Quote Originally Posted by Dan Druff View Post
Quote Originally Posted by MumblesBadly View Post

And that conjecture was thoroughly investigated by the Boston Globe and found to be not supported by the evidence.

Ethnicity not a factor in Elizabeth Warren’s rise in law
https://www.bostonglobe.com/news/nat...O0K/story.html

In the most exhaustive review undertaken of Elizabeth Warren’s professional history, the Globe found clear evidence, in documents and interviews, that her claim to Native American ethnicity was never considered by the Harvard Law faculty, which voted resoundingly to hire her, or by those who hired her to four prior positions at other law schools. At every step of her remarkable rise in the legal profession, the people responsible for hiring her saw her as a white woman.

The Globe examined hundreds of documents, many of them never before available, and reached out to all 52 of the law professors who are still living and were eligible to be in that Pound Hall room at Harvard Law School. Some are Warren’s allies. Others are not. Thirty-one agreed to talk to the Globe — including the law professor who was, at the time, in charge of recruiting minority faculty. Most said they were unaware of her claims to Native American heritage and all but one of the 31 said those claims were not discussed as part of her hire. One professor told the Globe he is unsure whether her heritage came up, but is certain that, if it did, it had no bearing on his vote on Warren’s appointment.
Bottom line: She never used her Native American heritage to further her career.
You keep repeating the same thing over and over, ignoring the point we are raising.

We are past the point of claiming that she got hired by claiming she was Native American. I'm willing to concede that likely didn't happen.

So stop repeating that same response over and over.

My problem is that AFTER she was tenured at Harvard, she officially changed her ethnicity there. This had to be for "minority cred" or some sort of perceived gain. Presumably she felt that being a minority professor at Harvard would give her more credibility.
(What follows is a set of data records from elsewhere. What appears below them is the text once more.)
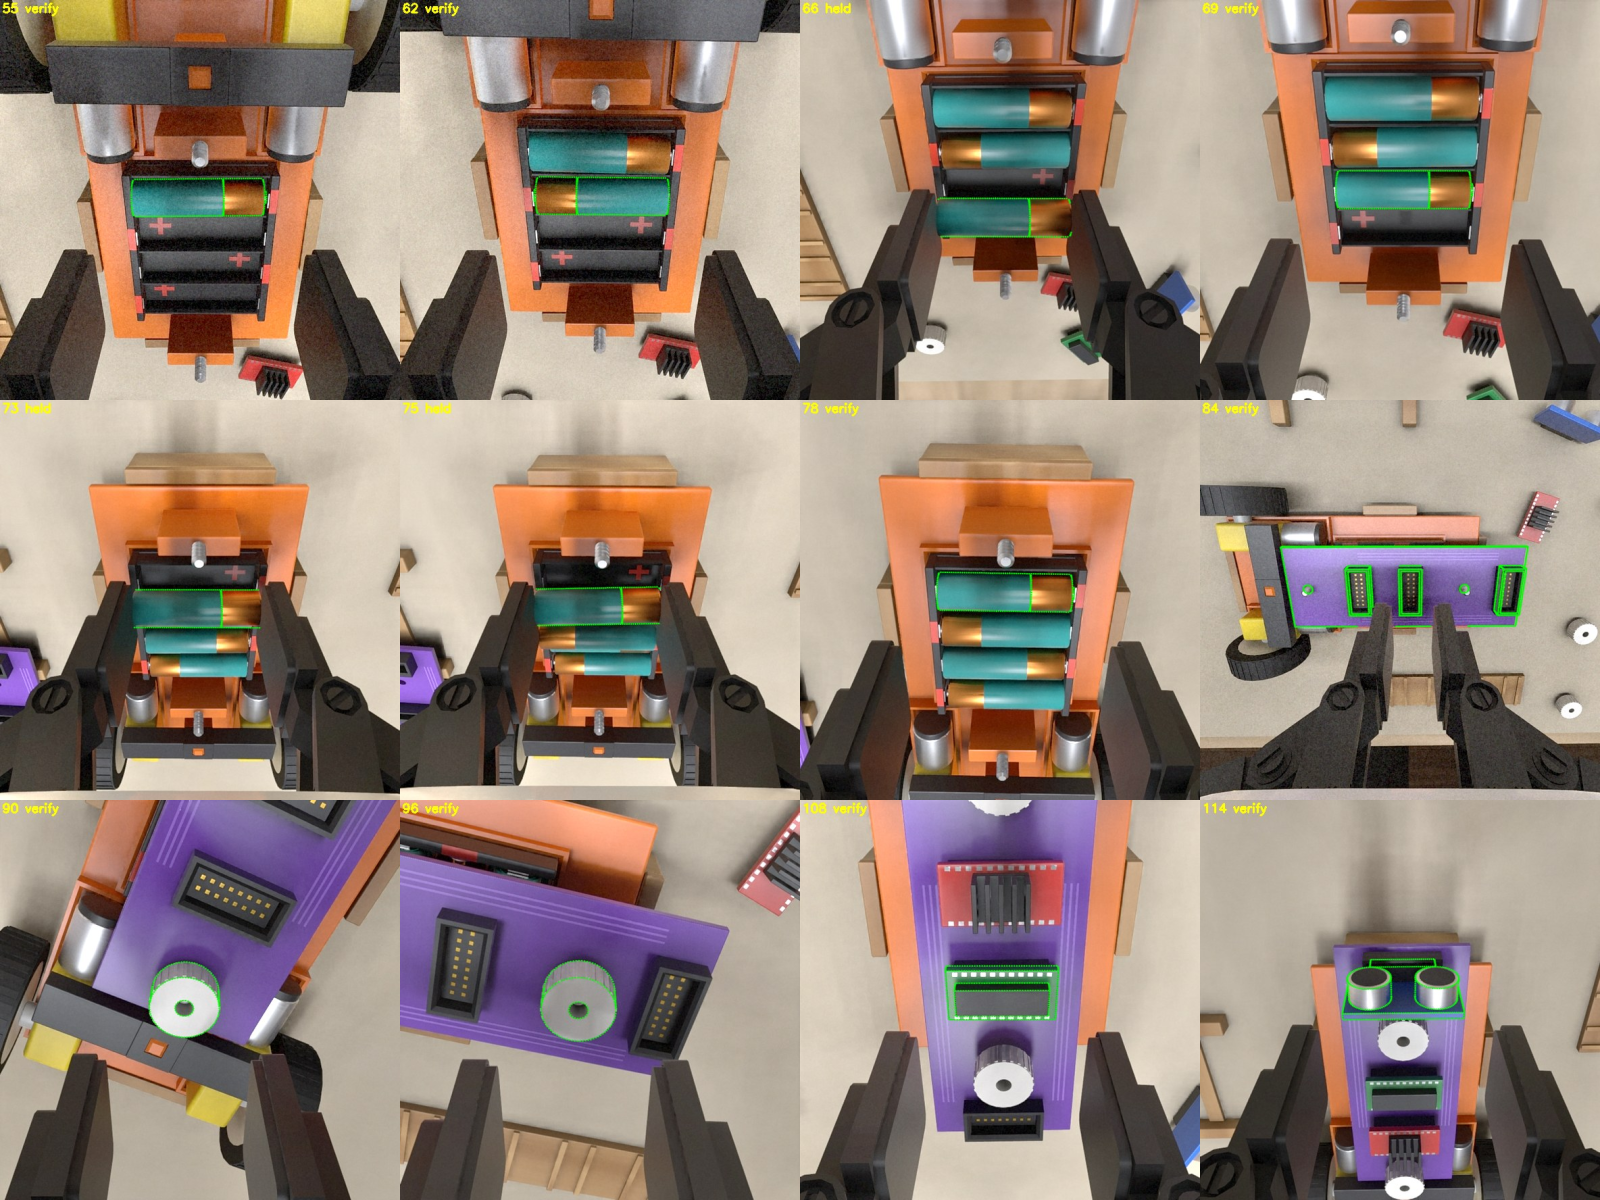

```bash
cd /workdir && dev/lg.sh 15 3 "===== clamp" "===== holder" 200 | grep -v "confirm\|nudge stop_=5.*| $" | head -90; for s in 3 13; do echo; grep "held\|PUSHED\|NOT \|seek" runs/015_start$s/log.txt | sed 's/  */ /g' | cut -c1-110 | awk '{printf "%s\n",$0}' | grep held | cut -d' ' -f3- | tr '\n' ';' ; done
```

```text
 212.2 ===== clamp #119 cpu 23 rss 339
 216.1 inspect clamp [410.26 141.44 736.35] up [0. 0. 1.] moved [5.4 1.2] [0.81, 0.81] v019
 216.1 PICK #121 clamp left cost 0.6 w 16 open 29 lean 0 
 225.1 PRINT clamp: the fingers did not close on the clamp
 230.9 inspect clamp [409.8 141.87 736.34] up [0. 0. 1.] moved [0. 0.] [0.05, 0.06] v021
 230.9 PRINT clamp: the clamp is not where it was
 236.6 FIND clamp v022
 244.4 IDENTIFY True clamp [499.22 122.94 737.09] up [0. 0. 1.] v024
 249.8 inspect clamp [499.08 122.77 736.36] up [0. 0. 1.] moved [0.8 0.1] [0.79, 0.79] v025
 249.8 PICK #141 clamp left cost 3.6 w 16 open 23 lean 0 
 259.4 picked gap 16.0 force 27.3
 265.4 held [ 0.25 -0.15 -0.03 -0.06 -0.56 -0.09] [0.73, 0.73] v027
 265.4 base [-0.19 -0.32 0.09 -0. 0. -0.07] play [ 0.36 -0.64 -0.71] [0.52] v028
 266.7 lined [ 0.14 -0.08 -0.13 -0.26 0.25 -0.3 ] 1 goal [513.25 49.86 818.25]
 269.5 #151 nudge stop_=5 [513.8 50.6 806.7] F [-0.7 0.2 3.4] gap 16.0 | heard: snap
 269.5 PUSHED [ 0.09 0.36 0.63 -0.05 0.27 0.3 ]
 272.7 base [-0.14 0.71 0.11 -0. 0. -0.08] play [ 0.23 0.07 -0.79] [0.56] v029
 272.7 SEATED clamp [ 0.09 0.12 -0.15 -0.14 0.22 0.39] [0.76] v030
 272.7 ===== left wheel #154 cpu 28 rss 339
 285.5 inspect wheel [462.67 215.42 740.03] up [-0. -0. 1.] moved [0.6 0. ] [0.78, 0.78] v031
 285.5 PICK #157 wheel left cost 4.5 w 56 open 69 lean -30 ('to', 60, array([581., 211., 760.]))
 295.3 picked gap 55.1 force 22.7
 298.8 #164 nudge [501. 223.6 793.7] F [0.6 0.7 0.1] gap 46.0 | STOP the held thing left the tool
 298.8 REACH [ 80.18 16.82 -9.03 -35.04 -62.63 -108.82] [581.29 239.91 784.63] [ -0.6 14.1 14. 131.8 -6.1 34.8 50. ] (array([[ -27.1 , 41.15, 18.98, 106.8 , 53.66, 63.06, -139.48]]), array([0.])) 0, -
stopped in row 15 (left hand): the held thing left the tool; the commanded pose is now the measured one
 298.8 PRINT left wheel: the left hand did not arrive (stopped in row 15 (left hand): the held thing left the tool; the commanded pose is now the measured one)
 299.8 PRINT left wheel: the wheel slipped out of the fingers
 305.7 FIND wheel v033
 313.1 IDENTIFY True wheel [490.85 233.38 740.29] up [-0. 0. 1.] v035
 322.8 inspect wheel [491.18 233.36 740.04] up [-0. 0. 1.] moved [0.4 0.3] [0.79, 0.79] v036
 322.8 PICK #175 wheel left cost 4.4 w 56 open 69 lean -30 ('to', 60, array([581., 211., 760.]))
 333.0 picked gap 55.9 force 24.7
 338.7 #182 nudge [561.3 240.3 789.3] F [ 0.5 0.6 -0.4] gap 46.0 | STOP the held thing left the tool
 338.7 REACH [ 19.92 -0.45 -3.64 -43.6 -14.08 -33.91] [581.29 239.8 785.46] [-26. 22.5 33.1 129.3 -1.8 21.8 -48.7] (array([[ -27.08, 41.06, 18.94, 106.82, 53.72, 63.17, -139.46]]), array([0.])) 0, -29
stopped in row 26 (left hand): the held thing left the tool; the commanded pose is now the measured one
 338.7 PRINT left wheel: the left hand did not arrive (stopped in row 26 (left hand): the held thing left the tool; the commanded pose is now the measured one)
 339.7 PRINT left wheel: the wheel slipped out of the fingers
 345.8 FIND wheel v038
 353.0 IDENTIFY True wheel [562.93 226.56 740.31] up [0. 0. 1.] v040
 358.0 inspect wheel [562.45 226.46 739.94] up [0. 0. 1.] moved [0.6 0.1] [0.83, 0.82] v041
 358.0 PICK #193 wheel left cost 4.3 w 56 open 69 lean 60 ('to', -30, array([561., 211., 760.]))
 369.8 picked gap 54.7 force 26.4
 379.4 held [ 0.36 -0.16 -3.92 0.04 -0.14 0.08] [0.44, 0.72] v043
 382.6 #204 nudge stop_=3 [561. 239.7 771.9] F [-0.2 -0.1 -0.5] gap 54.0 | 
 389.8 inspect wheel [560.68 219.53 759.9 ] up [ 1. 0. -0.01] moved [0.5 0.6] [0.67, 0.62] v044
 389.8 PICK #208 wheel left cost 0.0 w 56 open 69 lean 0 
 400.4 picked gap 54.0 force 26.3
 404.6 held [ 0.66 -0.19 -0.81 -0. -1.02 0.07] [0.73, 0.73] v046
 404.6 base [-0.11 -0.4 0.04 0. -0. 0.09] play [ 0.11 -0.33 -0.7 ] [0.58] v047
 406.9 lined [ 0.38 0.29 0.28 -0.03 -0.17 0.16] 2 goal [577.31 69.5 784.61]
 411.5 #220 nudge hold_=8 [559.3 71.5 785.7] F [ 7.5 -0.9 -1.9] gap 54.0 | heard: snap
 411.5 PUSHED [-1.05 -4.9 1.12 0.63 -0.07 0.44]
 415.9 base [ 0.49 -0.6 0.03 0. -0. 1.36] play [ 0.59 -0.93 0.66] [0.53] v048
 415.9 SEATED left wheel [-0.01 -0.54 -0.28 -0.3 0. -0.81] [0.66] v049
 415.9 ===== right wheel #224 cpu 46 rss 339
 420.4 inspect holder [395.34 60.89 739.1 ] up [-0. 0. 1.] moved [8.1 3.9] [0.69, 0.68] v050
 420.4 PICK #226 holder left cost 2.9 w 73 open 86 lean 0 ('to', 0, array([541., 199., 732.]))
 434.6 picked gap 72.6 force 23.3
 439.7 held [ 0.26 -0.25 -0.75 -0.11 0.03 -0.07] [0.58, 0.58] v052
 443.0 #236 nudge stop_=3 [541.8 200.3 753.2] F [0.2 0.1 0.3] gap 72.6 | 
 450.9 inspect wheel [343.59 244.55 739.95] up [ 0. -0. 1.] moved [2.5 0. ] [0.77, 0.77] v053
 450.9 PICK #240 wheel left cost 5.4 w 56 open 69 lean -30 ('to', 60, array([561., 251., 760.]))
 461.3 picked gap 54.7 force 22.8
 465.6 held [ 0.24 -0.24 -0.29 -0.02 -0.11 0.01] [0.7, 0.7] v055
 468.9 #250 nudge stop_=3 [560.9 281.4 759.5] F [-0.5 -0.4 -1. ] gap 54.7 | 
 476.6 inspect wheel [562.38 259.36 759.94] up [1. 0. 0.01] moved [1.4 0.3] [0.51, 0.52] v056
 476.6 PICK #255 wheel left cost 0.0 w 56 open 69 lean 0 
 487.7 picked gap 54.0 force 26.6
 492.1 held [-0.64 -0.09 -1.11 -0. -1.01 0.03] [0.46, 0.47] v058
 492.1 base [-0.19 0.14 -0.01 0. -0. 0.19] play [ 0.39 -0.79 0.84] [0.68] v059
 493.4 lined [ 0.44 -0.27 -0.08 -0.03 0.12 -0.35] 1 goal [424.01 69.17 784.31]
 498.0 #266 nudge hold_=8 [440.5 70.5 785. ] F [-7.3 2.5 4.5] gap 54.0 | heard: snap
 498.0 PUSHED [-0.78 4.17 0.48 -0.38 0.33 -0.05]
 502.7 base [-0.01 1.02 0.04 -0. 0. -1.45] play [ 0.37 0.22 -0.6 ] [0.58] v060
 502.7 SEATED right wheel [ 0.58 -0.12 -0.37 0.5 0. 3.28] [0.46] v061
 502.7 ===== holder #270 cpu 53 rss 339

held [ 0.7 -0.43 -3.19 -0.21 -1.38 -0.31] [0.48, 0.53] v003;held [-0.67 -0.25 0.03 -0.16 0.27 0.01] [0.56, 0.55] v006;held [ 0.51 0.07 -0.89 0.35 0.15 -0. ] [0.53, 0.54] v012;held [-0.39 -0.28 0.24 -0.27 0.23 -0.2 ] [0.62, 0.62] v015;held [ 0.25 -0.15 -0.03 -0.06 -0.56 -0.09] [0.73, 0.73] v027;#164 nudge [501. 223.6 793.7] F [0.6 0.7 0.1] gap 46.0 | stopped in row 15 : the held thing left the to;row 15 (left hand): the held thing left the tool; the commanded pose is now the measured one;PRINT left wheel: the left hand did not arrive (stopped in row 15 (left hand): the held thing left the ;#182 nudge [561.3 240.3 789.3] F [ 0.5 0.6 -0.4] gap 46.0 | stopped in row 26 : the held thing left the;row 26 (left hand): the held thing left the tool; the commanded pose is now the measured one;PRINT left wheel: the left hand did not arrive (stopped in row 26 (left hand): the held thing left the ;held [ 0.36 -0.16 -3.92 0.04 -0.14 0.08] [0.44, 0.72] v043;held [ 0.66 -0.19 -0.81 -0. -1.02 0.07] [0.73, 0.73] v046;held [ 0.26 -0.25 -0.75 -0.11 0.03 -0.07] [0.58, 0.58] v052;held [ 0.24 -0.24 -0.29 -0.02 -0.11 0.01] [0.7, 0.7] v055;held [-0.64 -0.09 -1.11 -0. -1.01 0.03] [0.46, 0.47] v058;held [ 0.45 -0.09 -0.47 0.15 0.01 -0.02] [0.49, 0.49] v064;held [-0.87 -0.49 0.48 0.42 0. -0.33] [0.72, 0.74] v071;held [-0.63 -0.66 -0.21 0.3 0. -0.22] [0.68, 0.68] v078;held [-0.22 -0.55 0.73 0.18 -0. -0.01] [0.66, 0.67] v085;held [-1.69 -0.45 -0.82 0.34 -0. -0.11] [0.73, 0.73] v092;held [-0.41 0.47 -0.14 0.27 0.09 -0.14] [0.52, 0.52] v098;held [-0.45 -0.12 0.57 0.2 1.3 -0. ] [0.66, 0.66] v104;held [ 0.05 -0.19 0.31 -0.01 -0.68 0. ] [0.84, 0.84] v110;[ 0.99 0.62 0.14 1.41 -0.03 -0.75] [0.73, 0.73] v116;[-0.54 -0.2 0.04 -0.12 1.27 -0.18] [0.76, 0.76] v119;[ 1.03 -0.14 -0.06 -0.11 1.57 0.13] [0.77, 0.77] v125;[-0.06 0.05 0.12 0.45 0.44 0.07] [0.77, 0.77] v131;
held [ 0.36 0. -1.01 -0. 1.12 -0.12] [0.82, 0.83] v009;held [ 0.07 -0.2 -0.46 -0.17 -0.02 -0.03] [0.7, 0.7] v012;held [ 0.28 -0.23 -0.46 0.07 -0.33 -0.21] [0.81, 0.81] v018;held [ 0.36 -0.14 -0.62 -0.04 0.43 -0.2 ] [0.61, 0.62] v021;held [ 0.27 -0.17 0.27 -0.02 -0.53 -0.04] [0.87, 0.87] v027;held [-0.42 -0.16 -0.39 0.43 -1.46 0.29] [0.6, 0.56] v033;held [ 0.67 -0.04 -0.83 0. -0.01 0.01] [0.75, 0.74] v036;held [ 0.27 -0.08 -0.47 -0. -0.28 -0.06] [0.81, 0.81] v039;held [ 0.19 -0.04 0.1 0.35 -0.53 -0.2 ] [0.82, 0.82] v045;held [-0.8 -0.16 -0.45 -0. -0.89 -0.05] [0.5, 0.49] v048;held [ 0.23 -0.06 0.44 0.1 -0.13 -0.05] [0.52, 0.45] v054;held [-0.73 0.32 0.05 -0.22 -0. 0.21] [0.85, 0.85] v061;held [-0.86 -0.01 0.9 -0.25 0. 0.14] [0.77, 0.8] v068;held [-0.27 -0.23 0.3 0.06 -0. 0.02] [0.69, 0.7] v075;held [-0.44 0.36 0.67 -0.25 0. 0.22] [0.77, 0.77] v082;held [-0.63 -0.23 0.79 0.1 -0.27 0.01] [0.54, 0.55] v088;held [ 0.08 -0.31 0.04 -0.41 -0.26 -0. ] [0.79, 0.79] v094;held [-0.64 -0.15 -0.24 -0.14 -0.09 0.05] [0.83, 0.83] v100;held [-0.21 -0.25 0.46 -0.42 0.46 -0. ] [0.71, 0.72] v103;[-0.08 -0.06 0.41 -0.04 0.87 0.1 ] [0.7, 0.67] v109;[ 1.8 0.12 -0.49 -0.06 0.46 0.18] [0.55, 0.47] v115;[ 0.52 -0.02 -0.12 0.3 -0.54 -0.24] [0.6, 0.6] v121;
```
That was dishonest and exploitative, no matter which way you try to slice it.
Cred with whom??? She was already tenured at Harvard before changing her ethnicity. And we’re talking *Harvard* Law School, a top tier school. And by that point, and given her specialty (bankruptcy law), her colleagues within the discipline both at Harvard and elsewhere wouldn’t have cared what her reported ethnicity was. This wasn’t like the case of that white woman who faked being Black in order to enhance her cred within the Black community *and* in her racially-focused career.

If Warren had specialized in law directly related to Native American issues, and used her NA heritage as a flag to wave to enhance her cred on the matter, then her designated heritage would matter to *her* career. But she didn’t. So her NA designation had no meaningful impact on either her career or her “cred”.

But, and I say this again having worked in academia, the *administration* almost surely used her NA designation in boosting its faculty’s diversity-related reporting. Because college administrators are slippery that way. To them, it probably looked like a lost opportunity to not try to benefit, diversity metric-wise, from free-riding on an existing faculty member’s ethnic ID change when noone there had made any special effort to make the faculty more ethnically diverse. Because college admins care about such things given the politics of faculty diversity within the American university system.

But if you have some idea of whom Warren was trying to improve her “cred” with other than who I discuss her that would enhance her academic career, please be specific.